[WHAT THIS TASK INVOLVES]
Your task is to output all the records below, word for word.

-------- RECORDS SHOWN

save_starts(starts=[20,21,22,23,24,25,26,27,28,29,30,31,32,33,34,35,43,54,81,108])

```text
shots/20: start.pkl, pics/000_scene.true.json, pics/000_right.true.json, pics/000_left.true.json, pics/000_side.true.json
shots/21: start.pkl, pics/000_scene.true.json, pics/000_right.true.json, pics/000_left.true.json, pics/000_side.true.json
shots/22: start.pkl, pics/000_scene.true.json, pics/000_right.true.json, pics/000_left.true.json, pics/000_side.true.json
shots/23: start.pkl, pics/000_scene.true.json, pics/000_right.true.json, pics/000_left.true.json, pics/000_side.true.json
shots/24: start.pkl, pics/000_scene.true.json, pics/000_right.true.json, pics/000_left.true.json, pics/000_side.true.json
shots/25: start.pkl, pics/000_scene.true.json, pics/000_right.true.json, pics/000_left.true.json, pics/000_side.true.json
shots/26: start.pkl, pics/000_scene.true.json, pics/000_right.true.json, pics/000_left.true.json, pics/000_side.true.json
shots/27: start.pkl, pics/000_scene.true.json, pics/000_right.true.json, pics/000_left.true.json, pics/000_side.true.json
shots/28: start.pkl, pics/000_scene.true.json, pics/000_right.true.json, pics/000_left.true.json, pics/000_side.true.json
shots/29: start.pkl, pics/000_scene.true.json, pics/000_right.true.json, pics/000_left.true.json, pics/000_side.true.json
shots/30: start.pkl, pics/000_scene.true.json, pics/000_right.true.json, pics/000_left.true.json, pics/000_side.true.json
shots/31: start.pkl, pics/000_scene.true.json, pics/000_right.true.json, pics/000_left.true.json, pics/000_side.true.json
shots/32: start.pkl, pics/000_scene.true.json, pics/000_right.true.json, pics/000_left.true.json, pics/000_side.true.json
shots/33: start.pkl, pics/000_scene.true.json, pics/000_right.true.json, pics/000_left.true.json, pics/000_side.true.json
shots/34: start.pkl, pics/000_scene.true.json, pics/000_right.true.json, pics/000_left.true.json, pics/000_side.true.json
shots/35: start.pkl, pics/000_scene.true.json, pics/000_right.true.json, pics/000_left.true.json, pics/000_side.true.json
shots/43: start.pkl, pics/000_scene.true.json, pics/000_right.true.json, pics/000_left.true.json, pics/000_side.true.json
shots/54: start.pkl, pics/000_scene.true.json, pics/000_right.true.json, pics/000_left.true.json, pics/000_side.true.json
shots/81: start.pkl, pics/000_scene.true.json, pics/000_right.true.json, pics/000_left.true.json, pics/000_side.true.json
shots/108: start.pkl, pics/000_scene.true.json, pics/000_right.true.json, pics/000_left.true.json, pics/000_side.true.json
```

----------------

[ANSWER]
save_starts(starts=[20,21,22,23,24,25,26,27,28,29,30,31,32,33,34,35,43,54,81,108])

```text
shots/20: start.pkl, pics/000_scene.true.json, pics/000_right.true.json, pics/000_left.true.json, pics/000_side.true.json
shots/21: start.pkl, pics/000_scene.true.json, pics/000_right.true.json, pics/000_left.true.json, pics/000_side.true.json
shots/22: start.pkl, pics/000_scene.true.json, pics/000_right.true.json, pics/000_left.true.json, pics/000_side.true.json
shots/23: start.pkl, pics/000_scene.true.json, pics/000_right.true.json, pics/000_left.true.json, pics/000_side.true.json
shots/24: start.pkl, pics/000_scene.true.json, pics/000_right.true.json, pics/000_left.true.json, pics/000_side.true.json
shots/25: start.pkl, pics/000_scene.true.json, pics/000_right.true.json, pics/000_left.true.json, pics/000_side.true.json
shots/26: start.pkl, pics/000_scene.true.json, pics/000_right.true.json, pics/000_left.true.json, pics/000_side.true.json
shots/27: start.pkl, pics/000_scene.true.json, pics/000_right.true.json, pics/000_left.true.json, pics/000_side.true.json
shots/28: start.pkl, pics/000_scene.true.json, pics/000_right.true.json, pics/000_left.true.json, pics/000_side.true.json
shots/29: start.pkl, pics/000_scene.true.json, pics/000_right.true.json, pics/000_left.true.json, pics/000_side.true.json
shots/30: start.pkl, pics/000_scene.true.json, pics/000_right.true.json, pics/000_left.true.json, pics/000_side.true.json
shots/31: start.pkl, pics/000_scene.true.json, pics/000_right.true.json, pics/000_left.true.json, pics/000_side.true.json
shots/32: start.pkl, pics/000_scene.true.json, pics/000_right.true.json, pics/000_left.true.json, pics/000_side.true.json
shots/33: start.pkl, pics/000_scene.true.json, pics/000_right.true.json, pics/000_left.true.json, pics/000_side.true.json
shots/34: start.pkl, pics/000_scene.true.json, pics/000_right.true.json, pics/000_left.true.json, pics/000_side.true.json
shots/35: start.pkl, pics/000_scene.true.json, pics/000_right.true.json, pics/000_left.true.json, pics/000_side.true.json
shots/43: start.pkl, pics/000_scene.true.json, pics/000_right.true.json, pics/000_left.true.json, pics/000_side.true.json
shots/54: start.pkl, pics/000_scene.true.json, pics/000_right.true.json, pics/000_left.true.json, pics/000_side.true.json
shots/81: start.pkl, pics/000_scene.true.json, pics/000_right.true.json, pics/000_left.true.json, pics/000_side.true.json
shots/108: start.pkl, pics/000_scene.true.json, pics/000_right.true.json, pics/000_left.true.json, pics/000_side.true.json
```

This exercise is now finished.